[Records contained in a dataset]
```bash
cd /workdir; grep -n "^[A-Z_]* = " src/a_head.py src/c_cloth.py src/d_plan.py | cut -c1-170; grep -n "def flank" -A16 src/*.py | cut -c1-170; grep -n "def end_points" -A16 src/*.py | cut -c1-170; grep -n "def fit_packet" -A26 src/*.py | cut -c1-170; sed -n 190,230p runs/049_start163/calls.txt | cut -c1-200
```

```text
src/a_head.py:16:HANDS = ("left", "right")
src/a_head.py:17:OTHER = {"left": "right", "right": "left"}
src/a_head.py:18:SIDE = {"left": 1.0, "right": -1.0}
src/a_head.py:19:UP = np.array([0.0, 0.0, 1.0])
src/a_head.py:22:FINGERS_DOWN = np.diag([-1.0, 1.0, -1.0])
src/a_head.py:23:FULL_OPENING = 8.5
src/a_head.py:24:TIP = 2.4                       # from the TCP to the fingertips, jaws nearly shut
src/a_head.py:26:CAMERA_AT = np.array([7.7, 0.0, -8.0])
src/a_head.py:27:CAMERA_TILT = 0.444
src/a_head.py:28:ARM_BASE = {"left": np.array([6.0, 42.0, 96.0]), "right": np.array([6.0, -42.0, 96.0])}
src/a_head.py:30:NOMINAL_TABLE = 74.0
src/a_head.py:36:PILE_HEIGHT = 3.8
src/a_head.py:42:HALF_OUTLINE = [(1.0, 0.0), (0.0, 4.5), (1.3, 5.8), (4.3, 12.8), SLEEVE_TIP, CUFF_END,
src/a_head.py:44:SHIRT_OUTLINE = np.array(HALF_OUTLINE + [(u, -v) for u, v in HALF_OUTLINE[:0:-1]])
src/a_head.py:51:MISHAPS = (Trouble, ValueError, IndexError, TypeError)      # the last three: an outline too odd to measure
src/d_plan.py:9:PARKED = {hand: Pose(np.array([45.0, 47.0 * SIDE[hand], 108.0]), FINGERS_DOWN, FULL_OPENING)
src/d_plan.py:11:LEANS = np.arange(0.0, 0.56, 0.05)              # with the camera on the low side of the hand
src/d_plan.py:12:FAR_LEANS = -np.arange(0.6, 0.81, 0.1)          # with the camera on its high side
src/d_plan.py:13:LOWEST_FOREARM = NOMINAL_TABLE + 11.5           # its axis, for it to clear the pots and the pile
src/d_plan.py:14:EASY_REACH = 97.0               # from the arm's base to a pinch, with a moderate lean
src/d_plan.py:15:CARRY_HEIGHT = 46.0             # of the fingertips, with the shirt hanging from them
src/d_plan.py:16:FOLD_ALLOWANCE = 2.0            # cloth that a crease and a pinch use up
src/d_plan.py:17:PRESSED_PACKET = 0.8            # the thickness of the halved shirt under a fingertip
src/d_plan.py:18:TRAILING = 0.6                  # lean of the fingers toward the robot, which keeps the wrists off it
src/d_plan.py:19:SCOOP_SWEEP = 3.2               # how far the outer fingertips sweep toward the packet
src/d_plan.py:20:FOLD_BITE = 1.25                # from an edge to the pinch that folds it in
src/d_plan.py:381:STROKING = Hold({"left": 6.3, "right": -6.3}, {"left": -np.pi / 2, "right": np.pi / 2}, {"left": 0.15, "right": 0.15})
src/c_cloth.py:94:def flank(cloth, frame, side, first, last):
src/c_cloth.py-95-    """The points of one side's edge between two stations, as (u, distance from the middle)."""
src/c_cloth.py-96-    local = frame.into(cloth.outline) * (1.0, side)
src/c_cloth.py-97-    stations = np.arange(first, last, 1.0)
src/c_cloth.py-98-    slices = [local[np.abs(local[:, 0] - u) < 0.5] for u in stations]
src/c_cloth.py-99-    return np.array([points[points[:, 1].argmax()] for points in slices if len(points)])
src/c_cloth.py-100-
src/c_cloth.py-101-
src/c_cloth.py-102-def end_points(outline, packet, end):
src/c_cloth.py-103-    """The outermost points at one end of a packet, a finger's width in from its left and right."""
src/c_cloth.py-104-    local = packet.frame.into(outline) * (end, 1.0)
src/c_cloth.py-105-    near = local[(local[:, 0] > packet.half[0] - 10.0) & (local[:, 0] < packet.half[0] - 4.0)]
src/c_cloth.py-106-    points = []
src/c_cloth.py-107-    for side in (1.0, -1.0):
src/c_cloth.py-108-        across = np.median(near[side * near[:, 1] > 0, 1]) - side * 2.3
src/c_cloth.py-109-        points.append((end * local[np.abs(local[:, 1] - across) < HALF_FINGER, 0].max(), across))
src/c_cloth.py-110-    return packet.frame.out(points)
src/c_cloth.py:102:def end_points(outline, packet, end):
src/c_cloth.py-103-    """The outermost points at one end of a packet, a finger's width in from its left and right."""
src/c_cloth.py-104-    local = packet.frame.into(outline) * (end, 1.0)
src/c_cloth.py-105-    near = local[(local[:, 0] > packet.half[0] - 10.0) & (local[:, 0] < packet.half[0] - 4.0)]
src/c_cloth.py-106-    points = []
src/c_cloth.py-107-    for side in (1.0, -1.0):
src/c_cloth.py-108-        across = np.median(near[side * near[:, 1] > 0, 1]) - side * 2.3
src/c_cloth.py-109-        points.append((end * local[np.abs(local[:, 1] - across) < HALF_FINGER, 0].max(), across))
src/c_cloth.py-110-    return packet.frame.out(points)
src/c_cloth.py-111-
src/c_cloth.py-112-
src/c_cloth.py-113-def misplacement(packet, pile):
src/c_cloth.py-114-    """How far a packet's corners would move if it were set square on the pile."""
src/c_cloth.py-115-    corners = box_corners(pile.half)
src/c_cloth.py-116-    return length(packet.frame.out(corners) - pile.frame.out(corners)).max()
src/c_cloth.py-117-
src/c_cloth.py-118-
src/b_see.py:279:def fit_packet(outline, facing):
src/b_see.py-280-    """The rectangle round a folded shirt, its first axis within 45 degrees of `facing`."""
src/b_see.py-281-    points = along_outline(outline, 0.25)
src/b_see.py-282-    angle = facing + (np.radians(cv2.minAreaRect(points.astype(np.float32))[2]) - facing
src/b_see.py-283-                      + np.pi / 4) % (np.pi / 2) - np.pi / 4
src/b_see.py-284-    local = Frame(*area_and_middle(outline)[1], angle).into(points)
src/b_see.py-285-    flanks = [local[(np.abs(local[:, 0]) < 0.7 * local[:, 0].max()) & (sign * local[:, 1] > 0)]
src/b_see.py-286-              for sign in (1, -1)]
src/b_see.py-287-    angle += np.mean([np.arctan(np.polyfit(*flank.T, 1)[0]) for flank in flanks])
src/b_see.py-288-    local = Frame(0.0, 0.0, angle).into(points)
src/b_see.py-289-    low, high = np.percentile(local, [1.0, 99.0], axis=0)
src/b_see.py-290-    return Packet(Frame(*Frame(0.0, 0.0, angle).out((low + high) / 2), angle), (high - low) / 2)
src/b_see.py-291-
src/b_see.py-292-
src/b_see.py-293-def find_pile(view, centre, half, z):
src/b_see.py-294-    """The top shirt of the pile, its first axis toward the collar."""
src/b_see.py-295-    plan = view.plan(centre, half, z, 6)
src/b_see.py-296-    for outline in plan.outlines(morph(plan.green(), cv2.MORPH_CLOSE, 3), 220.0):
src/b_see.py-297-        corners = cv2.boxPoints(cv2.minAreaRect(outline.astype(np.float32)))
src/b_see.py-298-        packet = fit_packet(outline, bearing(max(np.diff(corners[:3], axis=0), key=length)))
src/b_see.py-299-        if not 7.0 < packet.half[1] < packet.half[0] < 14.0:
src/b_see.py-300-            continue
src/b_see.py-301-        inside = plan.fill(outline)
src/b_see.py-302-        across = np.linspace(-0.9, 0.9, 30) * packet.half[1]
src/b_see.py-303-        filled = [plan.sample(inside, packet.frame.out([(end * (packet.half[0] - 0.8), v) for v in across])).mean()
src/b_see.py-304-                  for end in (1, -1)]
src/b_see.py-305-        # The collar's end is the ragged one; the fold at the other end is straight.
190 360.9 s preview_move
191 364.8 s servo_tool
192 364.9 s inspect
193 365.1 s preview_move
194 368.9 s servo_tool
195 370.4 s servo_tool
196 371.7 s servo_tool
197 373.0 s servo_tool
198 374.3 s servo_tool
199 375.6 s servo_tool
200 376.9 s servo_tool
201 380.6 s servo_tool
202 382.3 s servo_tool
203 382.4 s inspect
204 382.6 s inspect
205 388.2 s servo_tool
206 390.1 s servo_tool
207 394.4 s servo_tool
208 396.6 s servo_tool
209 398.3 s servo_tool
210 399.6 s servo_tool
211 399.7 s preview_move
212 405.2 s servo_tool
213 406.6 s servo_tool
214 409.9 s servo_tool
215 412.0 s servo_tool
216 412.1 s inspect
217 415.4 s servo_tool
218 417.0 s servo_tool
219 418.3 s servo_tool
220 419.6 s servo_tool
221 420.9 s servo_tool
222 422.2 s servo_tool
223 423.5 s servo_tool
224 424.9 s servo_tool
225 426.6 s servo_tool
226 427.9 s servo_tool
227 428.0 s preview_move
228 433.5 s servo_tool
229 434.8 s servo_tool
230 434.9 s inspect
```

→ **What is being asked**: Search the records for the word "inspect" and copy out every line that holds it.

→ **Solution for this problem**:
192 364.9 s inspect
203 382.4 s inspect
204 382.6 s inspect
216 412.1 s inspect
230 434.9 s inspect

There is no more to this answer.